The setting's very compelling. I've seen some "The Matrix meets Lovecraft" endeavoring to encapsulate some of the broad strokes, but I offer up something closer to Evangelion but without giant robots and beam weapons. Anyway, the main character felt mostly like an empty vessel and he didn't do much. As with many of Reynolds's short stories, I'd love to see more of this.
It's a pretty unsatisfying read as it really is the first part of an unfinished story. The story is pretty unique once you get into it but doesn't seem so initially.
Another good novella from Reynolds, making you think about man's impact on the world, albeit in a different dimension this time!
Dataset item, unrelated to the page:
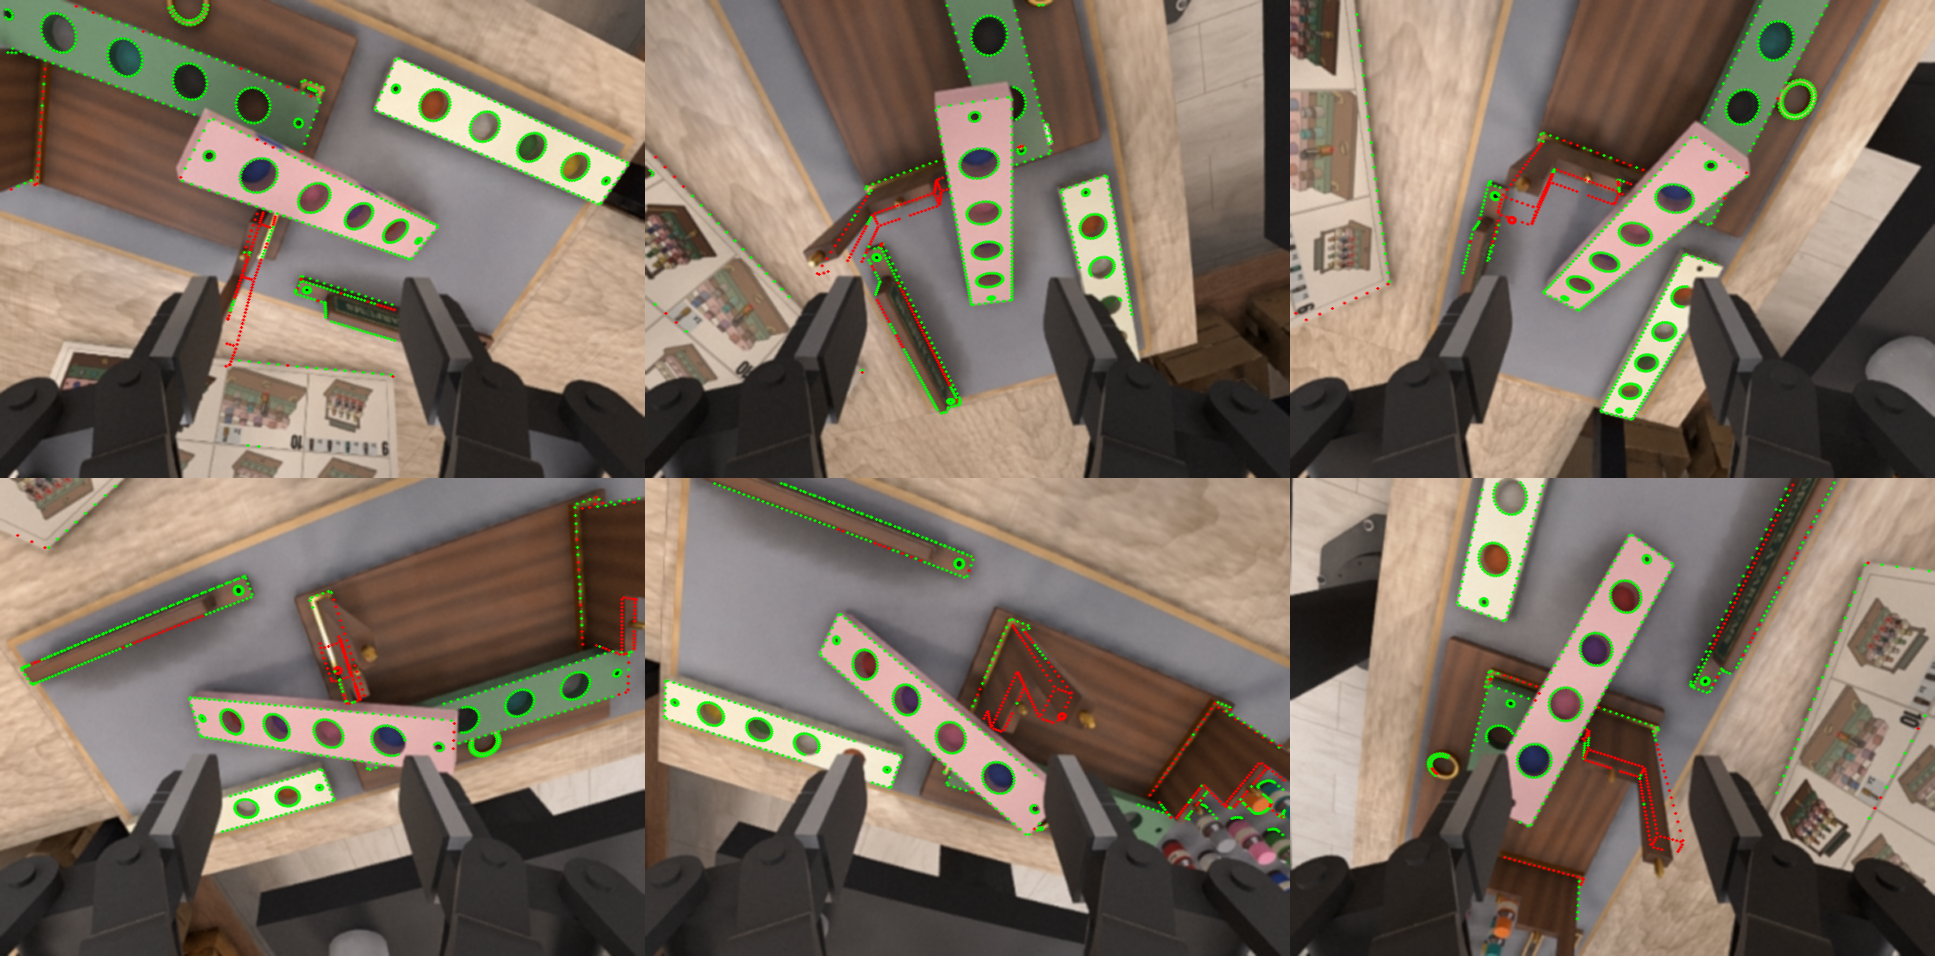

Felt like it ended somewhat abruptly though.
Disturbingly haunting dystopia ~ I must say I was not expecting the revelation of what actually happened to the world before the main character woke up!
This is pure sci fi with a healthy dose of dark, near Lovecraftian horror thrown in. This sort of work is why Reynolds is perhaps the finest sci fi writer of his generation.
Novelette. An unhappy and bizarre far future. For me, one of his best shorts: 3.9 stars. I read the story in the Dozois Year's Best #28, where it was a standout.
An interesting short story take on the apocalypse, redefining what unexplained phenomena of the past may be. I’ll be looking for longer works by this author.